Umgang mit Zwangsstörungen im Alltag

  • Hallo erstmal. Ich bin neu hier und stelle mich später nochmal genauer vor. Ich weiß noch gar nicht ob dass hier auch so ùblich ist, daher belasse ich es erstmal für ein paar Worte. Ich bin 33 Jahre Alt, wohne in NRW (Owl), beruflich Schlosser und leide seit meiner Kindheit unter dem Tourette Syndrom und Zwangsstörungen.

    Nun wie fing das an. Ich hatte als Kind so um 10 Jahre schon immer mal über ein paar Wochen den Tick, mit meiner Brille herum zu spielen. Das waren mehrere Sachen, wie das herumbiegen an den Nasenstegen oder Bügeln, die auch dann und wann mal abgebrochen sind. Das war damals und heute oft ziemlich nerfig. Nun habe ich mit 3 Dioptrien aber nicht gerade gute Augen, also ein paar Tage ohne Brille geht auch nicht so einfach. Und so hatte ich mit dieser Macke schon etwas zu kämpfen.

    Nun war dieser Zwang und einige andere, die oft in dieser Richtung gingen immer mal ein paar Wochen oder ganz wenige Monate da, dann aber auch mal wieder zwei oder drei Jahre weg. Ich hatte mir schon den Kopf darüber zerbrochen wie es immer wieder dazu kommt, dass mich dieser Zwangsstörungen packen, bin da aber nur zu einem Schluss gekommen.
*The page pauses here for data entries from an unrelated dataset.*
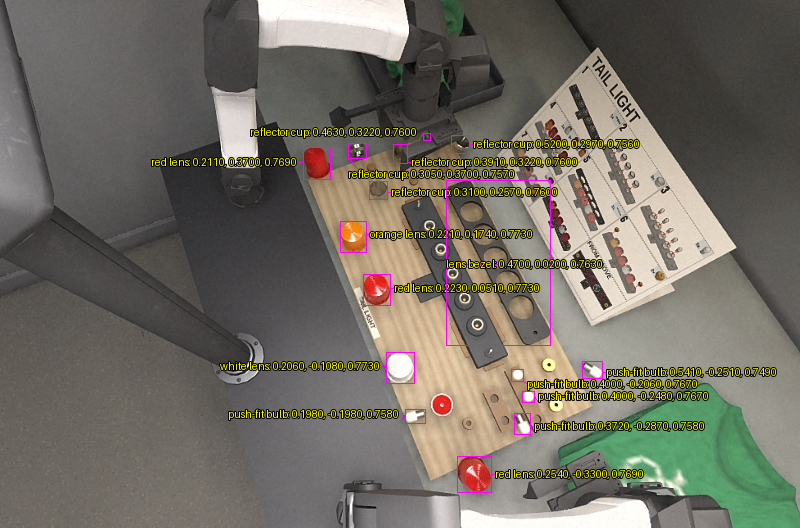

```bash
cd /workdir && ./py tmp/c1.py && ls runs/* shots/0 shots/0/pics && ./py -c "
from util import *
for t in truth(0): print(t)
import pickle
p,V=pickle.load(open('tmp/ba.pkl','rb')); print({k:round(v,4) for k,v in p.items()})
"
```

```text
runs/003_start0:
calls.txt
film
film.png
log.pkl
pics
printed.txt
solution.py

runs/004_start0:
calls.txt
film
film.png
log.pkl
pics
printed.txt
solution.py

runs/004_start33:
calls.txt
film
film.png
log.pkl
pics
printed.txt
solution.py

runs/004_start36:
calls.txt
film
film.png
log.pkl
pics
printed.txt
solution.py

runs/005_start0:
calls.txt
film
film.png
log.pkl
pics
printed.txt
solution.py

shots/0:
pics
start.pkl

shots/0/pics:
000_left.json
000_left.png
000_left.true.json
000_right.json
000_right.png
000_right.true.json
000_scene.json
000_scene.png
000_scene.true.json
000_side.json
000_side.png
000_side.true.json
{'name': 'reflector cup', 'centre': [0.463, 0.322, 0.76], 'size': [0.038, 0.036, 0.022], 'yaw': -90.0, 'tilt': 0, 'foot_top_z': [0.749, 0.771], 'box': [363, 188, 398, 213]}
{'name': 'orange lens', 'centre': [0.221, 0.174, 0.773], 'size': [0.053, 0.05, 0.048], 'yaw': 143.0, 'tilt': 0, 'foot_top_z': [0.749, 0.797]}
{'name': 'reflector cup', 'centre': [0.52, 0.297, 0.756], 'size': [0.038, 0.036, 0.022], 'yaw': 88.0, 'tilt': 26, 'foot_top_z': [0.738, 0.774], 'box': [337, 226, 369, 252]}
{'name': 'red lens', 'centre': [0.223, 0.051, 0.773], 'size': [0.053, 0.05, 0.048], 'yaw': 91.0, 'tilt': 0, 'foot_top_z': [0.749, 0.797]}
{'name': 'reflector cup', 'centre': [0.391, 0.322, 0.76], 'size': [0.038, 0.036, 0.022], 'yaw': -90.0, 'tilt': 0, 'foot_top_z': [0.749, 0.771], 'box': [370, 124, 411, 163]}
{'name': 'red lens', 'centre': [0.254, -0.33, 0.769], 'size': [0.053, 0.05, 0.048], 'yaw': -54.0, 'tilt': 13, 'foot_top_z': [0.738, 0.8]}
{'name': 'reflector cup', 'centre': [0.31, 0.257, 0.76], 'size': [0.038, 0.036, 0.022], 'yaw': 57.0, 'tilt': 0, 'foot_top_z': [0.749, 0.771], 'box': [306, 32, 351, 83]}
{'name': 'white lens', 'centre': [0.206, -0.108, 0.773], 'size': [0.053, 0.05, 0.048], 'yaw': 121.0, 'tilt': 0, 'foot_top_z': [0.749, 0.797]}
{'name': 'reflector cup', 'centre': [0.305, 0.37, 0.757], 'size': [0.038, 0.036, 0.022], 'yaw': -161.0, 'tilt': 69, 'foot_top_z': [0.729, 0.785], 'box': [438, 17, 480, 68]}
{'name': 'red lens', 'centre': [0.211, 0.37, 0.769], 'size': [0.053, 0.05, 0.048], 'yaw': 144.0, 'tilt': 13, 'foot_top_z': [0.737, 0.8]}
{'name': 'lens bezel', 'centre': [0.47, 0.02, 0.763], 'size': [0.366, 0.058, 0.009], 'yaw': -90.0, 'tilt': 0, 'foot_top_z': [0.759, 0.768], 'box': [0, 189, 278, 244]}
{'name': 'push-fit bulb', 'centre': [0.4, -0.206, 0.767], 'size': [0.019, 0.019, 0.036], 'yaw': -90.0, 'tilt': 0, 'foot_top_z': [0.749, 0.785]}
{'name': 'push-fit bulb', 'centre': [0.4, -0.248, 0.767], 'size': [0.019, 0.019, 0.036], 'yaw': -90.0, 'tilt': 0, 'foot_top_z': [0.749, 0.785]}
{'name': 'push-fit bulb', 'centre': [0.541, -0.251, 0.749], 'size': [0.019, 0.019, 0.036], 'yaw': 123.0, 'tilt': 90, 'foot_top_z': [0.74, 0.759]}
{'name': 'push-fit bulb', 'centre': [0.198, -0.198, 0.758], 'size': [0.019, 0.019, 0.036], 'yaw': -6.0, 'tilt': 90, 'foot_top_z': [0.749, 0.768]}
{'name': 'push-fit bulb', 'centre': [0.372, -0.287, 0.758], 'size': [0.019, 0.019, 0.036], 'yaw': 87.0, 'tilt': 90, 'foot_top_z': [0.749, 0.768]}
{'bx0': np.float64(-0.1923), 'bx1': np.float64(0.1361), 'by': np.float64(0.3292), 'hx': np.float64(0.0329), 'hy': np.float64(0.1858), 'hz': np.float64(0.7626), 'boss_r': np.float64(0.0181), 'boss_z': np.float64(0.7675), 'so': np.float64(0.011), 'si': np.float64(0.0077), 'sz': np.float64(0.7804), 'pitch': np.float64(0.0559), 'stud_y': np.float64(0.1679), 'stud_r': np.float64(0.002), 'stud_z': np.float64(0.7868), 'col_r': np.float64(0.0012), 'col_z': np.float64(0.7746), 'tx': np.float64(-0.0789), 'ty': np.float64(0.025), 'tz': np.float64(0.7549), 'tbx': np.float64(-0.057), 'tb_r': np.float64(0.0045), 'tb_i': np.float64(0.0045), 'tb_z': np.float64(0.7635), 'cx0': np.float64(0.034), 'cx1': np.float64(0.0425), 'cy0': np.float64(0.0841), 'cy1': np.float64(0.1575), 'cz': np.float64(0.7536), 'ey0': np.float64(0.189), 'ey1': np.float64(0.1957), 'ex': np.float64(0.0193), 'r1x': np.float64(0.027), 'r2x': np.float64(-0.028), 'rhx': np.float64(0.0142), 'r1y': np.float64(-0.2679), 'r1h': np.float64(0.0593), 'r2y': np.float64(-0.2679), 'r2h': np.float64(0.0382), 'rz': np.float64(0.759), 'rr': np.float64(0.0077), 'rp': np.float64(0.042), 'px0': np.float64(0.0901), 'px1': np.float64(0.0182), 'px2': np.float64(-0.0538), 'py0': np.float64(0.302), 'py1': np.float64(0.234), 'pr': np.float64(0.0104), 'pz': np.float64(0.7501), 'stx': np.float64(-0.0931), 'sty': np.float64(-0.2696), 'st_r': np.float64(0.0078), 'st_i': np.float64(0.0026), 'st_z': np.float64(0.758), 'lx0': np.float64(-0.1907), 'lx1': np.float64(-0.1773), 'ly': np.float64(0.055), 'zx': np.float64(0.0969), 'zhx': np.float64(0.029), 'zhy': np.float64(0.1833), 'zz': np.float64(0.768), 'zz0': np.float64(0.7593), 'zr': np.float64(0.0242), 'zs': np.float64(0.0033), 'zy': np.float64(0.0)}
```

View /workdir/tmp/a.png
Wenn sich gravierende Dinge in meinem Leben änderten.
    Das mit der Brille war zu Beginn meiner Lehrzeit dann wieder für 2 Monate so. War dann aber auch wieder weg.
    In den letzten Jahren war dass dann aber haufiger der Fall. Ich suche mir irgendwas aus, und habe den Zwang daran herumbiegen oder zu fummeln. Was ich damit bezwecke kann ich bis heute nicht sagen, gibt dafür wahrscheinlich auch keinen Grund. Vielleicht der Kick zu wissen wieviel irgend ein Teil aushalten kann oder so, ka.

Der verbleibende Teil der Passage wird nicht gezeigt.